On y propose d’abord d’intervenir dès le début de la scolarité et pas seulement au début du secondaire. Ensuite, l’idée est de proposer une école à chaque élève en tenant compte à la fois de la proximité géographique et de la volonté de favoriser la mixité sociale. Autrement dit, chaque établissement serait proposé à des enfants d’origines sociales variées. Une étude conjointe du Girsef et de l’Aped a montré que, à Bruxelles, une telle méthode est susceptible de produire bien davantage de mixité sociale qu’actuellement tout en permettant à la majorité des élèves de fréquenter une école plus proche de leur domicile. Les parents qui accepteraient l’école proposée n’auraient plus aucune démarche à effectuer puisque leur enfant serait automatiquement inscrit et qu’ils bénéficieraient ainsi d’une place garantie dans une école socialement mixte. Pour les autres, il suffirait de signaler leur refus aux autorités et ils pourraient alors se mettre à la recherche d’un autre établissement.

Certes, le projet n’en est encore qu’à l’état d’ébauche et il devra être développé pour tenir compte de cas particuliers comme les publics transfrontaliers ou certaines zones rurales. En outre, il nécessitera des actions complémentaires, notamment en matière de transports publics. Les enseignants devront aussi être mis dans des conditions permettant de gérer cette mixité et les risques de domination sociale à l’intérieur de l’école. Mais maintenir la ségrégation actuelle nous paraît clairement pire.

Nous sommes convaincus que cette initiative citoyenne constitue une manière efficace de réduire la ségrégation, sans renier la liberté de choix. Nous invitons donc le prochain gouvernement à prendre sérieusement en compte cette initiative, afin de l’implémenter progressivement lors de la prochaine législature. La situation dramatique de notre enseignement en matière d’inégalités et l’importance d’assurer le caractère démocratique de notre société n’autorisent pas l’immobilisme. Il n’est plus possible de se voiler la face et de faire semblant de croire que les mesures mises en place jusqu’à présent peuvent suffire. Le courage politique impose donc de prendre le problème à bras le corps. Il est urgent d’avancer vers une solution qui a le mérite d’inverser la logique de la responsabilité parentale et de la libre concurrence, vers celle de la responsabilité des pouvoirs publics pour plus de justice et d’équité.

Alors, la mixité sociale, on y va quand ?

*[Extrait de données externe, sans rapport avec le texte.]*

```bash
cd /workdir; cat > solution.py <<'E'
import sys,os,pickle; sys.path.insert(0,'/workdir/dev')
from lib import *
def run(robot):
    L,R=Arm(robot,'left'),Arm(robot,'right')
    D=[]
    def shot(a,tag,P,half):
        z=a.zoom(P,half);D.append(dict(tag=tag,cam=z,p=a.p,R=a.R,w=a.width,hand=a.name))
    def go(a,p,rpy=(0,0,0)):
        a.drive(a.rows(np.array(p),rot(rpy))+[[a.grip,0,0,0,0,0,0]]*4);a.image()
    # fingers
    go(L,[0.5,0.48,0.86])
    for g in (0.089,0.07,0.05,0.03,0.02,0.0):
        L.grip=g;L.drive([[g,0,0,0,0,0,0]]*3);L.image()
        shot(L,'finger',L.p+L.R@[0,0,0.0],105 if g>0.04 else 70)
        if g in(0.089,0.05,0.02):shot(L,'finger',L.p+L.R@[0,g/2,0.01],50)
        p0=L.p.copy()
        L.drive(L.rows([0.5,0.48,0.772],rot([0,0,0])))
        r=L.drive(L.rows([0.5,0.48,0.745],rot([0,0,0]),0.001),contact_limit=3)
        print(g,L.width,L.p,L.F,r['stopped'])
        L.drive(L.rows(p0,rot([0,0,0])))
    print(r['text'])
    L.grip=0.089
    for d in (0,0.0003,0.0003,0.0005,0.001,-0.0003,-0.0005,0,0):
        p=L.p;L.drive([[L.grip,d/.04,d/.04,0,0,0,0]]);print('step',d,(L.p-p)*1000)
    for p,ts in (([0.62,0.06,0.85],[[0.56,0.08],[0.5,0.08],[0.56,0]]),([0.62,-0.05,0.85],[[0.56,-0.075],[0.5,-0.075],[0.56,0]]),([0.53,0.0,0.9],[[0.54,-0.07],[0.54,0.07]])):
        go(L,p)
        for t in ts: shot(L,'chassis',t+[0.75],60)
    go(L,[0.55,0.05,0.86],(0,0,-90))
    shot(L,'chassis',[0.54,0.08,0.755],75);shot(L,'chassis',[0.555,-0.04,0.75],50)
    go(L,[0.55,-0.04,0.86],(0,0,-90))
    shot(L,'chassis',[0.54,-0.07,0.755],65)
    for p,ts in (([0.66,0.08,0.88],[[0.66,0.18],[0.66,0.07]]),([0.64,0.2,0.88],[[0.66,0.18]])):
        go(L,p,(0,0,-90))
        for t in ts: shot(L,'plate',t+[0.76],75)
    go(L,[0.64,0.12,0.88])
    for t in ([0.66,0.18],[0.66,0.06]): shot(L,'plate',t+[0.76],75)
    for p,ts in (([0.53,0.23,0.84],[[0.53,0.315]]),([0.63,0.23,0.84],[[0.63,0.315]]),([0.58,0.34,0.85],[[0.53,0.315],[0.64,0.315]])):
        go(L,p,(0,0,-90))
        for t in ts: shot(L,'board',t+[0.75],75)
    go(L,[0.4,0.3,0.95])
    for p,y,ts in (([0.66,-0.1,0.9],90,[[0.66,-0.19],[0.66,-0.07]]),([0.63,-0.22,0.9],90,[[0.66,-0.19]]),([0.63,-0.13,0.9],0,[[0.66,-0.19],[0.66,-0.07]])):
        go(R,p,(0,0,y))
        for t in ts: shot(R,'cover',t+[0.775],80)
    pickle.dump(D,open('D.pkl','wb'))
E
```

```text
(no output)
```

Thomas Barrier, service des sciences de l’éducation de l’ULB; Alessandra Bilani, pour le CA d’Éducation populaire; Geoffroy Carly, directeur des CEMÉA Belgique; Jean-Pierre Coenen, président de la Ligue des Droits de l’Enfant; Bernard Delvaux, sociologue, chercheur UCL-GIRSEF; Marc Demeuse, Institut d’Administration Scolaire, UMons; Vincent Dupriez, professeur en Sciences de l’Éducation, UCL; Cécile Gorré, présidente de l’Aped; Roland Lahaye, secrétaire général de la CSC-Enseignement; Moritz Lennert, secrétaire général de CGé; Christine Mahy, présidente du Réseau wallon de Lutte contre la Pauvreté (RWLP); Elsa Roland, chercheuse au Centre de Recherche en Sciences de l’Education, ULB; Adrien Rosman, secrétaire communautaire du SETCa-SEL; Luc Toussaint, président de la CGSP-Enseignement (au 1/9/24).